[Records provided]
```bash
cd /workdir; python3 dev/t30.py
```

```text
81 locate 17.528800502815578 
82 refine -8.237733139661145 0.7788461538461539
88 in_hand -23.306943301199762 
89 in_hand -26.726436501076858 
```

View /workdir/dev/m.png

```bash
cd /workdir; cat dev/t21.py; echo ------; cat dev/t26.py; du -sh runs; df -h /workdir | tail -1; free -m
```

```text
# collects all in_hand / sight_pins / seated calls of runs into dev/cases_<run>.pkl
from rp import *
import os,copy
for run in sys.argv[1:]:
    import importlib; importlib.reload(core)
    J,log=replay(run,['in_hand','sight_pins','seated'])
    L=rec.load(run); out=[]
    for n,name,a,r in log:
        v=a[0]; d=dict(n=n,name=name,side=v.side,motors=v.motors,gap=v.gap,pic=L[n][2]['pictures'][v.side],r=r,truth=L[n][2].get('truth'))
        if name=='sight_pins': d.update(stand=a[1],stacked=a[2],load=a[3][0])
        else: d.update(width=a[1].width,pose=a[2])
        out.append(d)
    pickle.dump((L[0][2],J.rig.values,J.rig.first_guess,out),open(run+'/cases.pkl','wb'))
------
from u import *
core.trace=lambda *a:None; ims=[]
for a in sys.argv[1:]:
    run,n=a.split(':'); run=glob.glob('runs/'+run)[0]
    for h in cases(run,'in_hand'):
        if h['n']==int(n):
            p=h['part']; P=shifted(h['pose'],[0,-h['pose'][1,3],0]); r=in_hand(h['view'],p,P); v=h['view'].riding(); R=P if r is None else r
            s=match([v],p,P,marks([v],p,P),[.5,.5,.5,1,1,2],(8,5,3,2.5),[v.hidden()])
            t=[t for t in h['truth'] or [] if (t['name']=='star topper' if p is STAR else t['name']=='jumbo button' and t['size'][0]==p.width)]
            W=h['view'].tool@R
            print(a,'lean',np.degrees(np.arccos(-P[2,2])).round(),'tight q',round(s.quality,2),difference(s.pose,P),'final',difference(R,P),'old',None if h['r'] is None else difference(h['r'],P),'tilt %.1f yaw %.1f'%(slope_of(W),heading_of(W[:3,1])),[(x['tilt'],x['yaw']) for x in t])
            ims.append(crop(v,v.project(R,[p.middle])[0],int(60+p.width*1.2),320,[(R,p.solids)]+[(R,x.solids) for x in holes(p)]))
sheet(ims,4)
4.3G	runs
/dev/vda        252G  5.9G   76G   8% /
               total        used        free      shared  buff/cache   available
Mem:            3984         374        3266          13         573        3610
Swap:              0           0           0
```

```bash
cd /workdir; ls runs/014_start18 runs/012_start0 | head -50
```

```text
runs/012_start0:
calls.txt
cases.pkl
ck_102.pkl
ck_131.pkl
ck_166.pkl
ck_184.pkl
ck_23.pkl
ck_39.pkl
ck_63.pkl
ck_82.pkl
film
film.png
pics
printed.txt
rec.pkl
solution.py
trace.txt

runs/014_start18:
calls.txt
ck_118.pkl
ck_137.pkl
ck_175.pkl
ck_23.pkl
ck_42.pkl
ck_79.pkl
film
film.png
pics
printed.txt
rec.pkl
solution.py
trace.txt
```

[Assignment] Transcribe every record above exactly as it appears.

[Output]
```bash
cd /workdir; python3 dev/t30.py
```

```text
81 locate 17.528800502815578 
82 refine -8.237733139661145 0.7788461538461539
88 in_hand -23.306943301199762 
89 in_hand -26.726436501076858 
```

View /workdir/dev/m.png

```bash
cd /workdir; cat dev/t21.py; echo ------; cat dev/t26.py; du -sh runs; df -h /workdir | tail -1; free -m
```

```text
# collects all in_hand / sight_pins / seated calls of runs into dev/cases_<run>.pkl
from rp import *
import os,copy
for run in sys.argv[1:]:
    import importlib; importlib.reload(core)
    J,log=replay(run,['in_hand','sight_pins','seated'])
    L=rec.load(run); out=[]
    for n,name,a,r in log:
        v=a[0]; d=dict(n=n,name=name,side=v.side,motors=v.motors,gap=v.gap,pic=L[n][2]['pictures'][v.side],r=r,truth=L[n][2].get('truth'))
        if name=='sight_pins': d.update(stand=a[1],stacked=a[2],load=a[3][0])
        else: d.update(width=a[1].width,pose=a[2])
        out.append(d)
    pickle.dump((L[0][2],J.rig.values,J.rig.first_guess,out),open(run+'/cases.pkl','wb'))
------
from u import *
core.trace=lambda *a:None; ims=[]
for a in sys.argv[1:]:
    run,n=a.split(':'); run=glob.glob('runs/'+run)[0]
    for h in cases(run,'in_hand'):
        if h['n']==int(n):
            p=h['part']; P=shifted(h['pose'],[0,-h['pose'][1,3],0]); r=in_hand(h['view'],p,P); v=h['view'].riding(); R=P if r is None else r
            s=match([v],p,P,marks([v],p,P),[.5,.5,.5,1,1,2],(8,5,3,2.5),[v.hidden()])
            t=[t for t in h['truth'] or [] if (t['name']=='star topper' if p is STAR else t['name']=='jumbo button' and t['size'][0]==p.width)]
            W=h['view'].tool@R
            print(a,'lean',np.degrees(np.arccos(-P[2,2])).round(),'tight q',round(s.quality,2),difference(s.pose,P),'final',difference(R,P),'old',None if h['r'] is None else difference(h['r'],P),'tilt %.1f yaw %.1f'%(slope_of(W),heading_of(W[:3,1])),[(x['tilt'],x['yaw']) for x in t])
            ims.append(crop(v,v.project(R,[p.middle])[0],int(60+p.width*1.2),320,[(R,p.solids)]+[(R,x.solids) for x in holes(p)]))
sheet(ims,4)
4.3G	runs
/dev/vda        252G  5.9G   76G   8% /
               total        used        free      shared  buff/cache   available
Mem:            3984         374        3266          13         573        3610
Swap:              0           0           0
```

```bash
cd /workdir; ls runs/014_start18 runs/012_start0 | head -50
```

```text
runs/012_start0:
calls.txt
cases.pkl
ck_102.pkl
ck_131.pkl
ck_166.pkl
ck_184.pkl
ck_23.pkl
ck_39.pkl
ck_63.pkl
ck_82.pkl
film
film.png
pics
printed.txt
rec.pkl
solution.py
trace.txt

runs/014_start18:
calls.txt
ck_118.pkl
ck_137.pkl
ck_175.pkl
ck_23.pkl
ck_42.pkl
ck_79.pkl
film
film.png
pics
printed.txt
rec.pkl
solution.py
trace.txt
```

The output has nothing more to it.